Maar dat is toch iets wat ruimer in dit parlement gedeeld wordt, over de situatie waarop we vandaag de dag botsen. Ik las ook in een schriftelijke vraag dat u zegt dat de vermoedens van vergunning hebben gewerkt waarvoor ze bij aanvang bedoeld waren, maar dat ze thans niet meer als generieke oplossing naar voren kunnen worden geschoven. Ik dacht daarin dus te lezen dat u eigenlijk toch aangaf dat men dit moet gaan aanpassen. Want hoe je het ook draait of keert, dat zijn situaties die ondertussen, in het beste geval, al bijna 26 jaar achter ons liggen. Die bewijslast, zoals u zelf zegt, is niet min. Als gemeentebestuur – er is daar in het verleden al wat rechtspraak over geweest –, is het niet evident om je daartegen te verzetten. Zeker als het nu gaat over de creatie van meergezinswoningen. Wat je nu krijgt in die situaties: het gaat niet enkel over het vergunnen van de constructie, maar men stelt ook vast dat op dit moment een aanvraag binnenloopt, niet enkel voor de constructie maar ineens ook voor het feit dat daar meerdere wooneenheden in zitten. Ja, dat staat helemaal haaks op hetgeen je eigenlijk wilt gaan doen als vergunningenverlener. 
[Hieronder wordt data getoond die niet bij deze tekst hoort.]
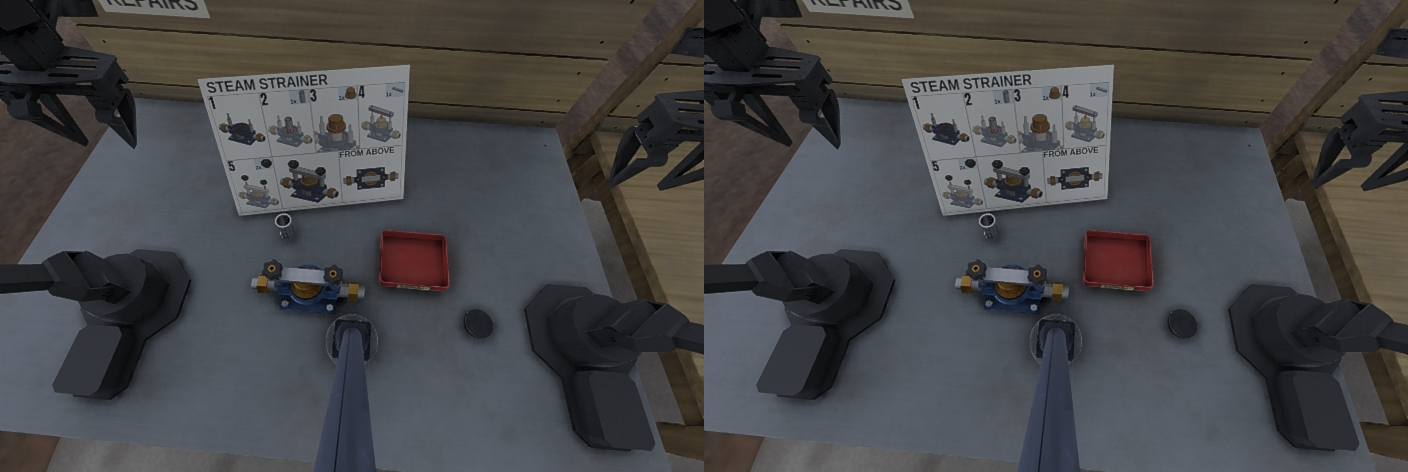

Ik ben het er niet helemaal mee eens dat u zegt dat je met regularisatie ook die situaties hebt. Dan gaat u wel voorbij aan het feit dat, als er een regularisatievergunning komt, u wel voorwaarden en lasten kunt opleggen. Bij de opname in het vergunningenregister, wat de facto hetzelfde is als een regularisatie, kunt u dat niet. Dat is eigenlijk mijn insteek in dat verhaal: men kan vandaag de dag beter de weg kiezen van de opname in het vergunningenregister. Daar volgen bij wijze van spreken dezelfde rechten en plichten uit als een regularisatie. Maar een regularisatie kunt u op zijn minst nog sturen. Ik begrijp dus dat u zegt dat men niet wil raken aan dat eigendom, de situatie van vroeger, en dan zit je met dat spanningsveld met dat eigendomsrecht. Maar ik had gedacht te lezen in een schriftelijke vraag dat u toch een opening creëert. Ik denk dat u de lokale besturen daar best wel een plezier mee doet, om daar toch eens naar te kijken. Waarvan akte, als u zegt dat dat niet voorligt. Maar dan gaan we op lokaal niveau nog wel wat roeien met de riemen die we hebben, en dat zijn er helaas niet te veel.

De voorzitter

De heer Dochy heeft het woord.

Bart Dochy (cd&v)

Collega Callaerts, ik begrijp natuurlijk wel de insteek van uw goedbedoelde poging om daar eventueel ook de vrijheid van het lokale bestuur voor een stuk te laten spelen. Maar zoals we daarnet ook het vrijstellingsbesluit hebben gekregen, heeft de minister ook gezegd dat men toch gaat proberen te zorgen dat er in die zin enige uniformiteit is, zodat er niet in iedere gemeente hier of daar een strengere toepassing is van de basisregels van de vrijstelling.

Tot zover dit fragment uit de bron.